14.6 That both the Applicant and Respondent shall be jointly liable, in equal shares, for the costs of any expert engaged by the curatrix ad litem, provided that such an engagement shall take place in consultation with them. Such costs to be paid within 30 (THIRTY) days of date of invoice or any such period granted by the curatrix ad litem after consultation with all the parties.
14.7Court makes no order as to costs.
_____________________
T.V. RATSHIBVUMO
ACTING JUDGE OF THE HIGH COURT
Date Heard: 03 May 2016
Judgment Delivered: 13 May 2016
For the Applicant: Adv. R Morgan Courtenay
Instructed by: DR Wooley Attorneys
Johannesburg
For the Respondent: Adv. CB Garvey
Instructed by: Leeuwner Maritz Attorneys
Johannesburg
[1] See Annexure B (p. 106 of the bundle).
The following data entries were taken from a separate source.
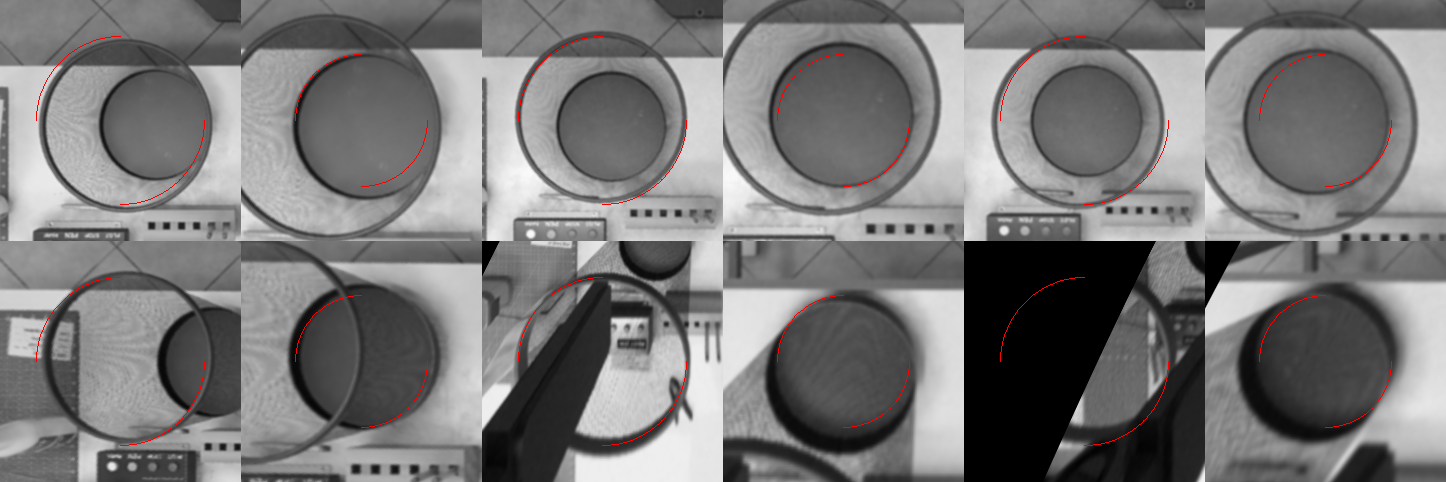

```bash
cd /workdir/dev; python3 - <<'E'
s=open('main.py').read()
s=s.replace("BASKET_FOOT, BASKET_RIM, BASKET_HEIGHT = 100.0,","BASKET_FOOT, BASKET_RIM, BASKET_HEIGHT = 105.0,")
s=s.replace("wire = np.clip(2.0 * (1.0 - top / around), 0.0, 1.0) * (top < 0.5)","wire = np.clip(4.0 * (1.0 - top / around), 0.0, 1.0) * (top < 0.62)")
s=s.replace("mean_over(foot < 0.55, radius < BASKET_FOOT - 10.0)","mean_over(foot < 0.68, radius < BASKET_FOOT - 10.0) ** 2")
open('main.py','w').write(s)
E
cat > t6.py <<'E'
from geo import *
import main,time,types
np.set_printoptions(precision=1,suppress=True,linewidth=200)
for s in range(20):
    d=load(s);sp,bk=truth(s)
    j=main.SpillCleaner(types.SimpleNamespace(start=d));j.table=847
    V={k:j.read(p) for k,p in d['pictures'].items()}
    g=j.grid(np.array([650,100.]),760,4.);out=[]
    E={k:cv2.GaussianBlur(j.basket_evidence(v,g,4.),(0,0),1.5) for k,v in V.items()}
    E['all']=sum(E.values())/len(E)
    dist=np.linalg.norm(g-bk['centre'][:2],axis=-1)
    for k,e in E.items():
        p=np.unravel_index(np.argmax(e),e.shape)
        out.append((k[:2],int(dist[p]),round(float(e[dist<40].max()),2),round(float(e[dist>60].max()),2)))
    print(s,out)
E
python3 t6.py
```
[2] See LP 3 & LP 4 (p. 212 & 216)
[3] See LP 5 B (p. 60), being a letter from the Respondent’s attorney.
[4] See sec 28 (1) (h) of Act 108 of 1996.
[5] See sec 10 of Children’s Act.
[6] 2014 (7) BCLR 764 (CC) at para 40. See also Justice Alliance of South Africa and another v Minister of Social Development, Western Cape and Others [2015] 4 All SA 467 (WCC) at para 32.
[7] November 20, 1989, 1577 UNTS 3; 28 ILM 1456 (1989),
[8] [2015] 4 All SA 571 (SCA) at para 24.
[9] Section 28 (2) provides, “A child’s best interests are of paramount importance in every matter concerning the child.”
[10] Legal Aid v R 2009 (2) SA 262 (D).
[11] See Du Plessis N.O. v Strauss 1988 (2) SA 105 (A) at p 146B.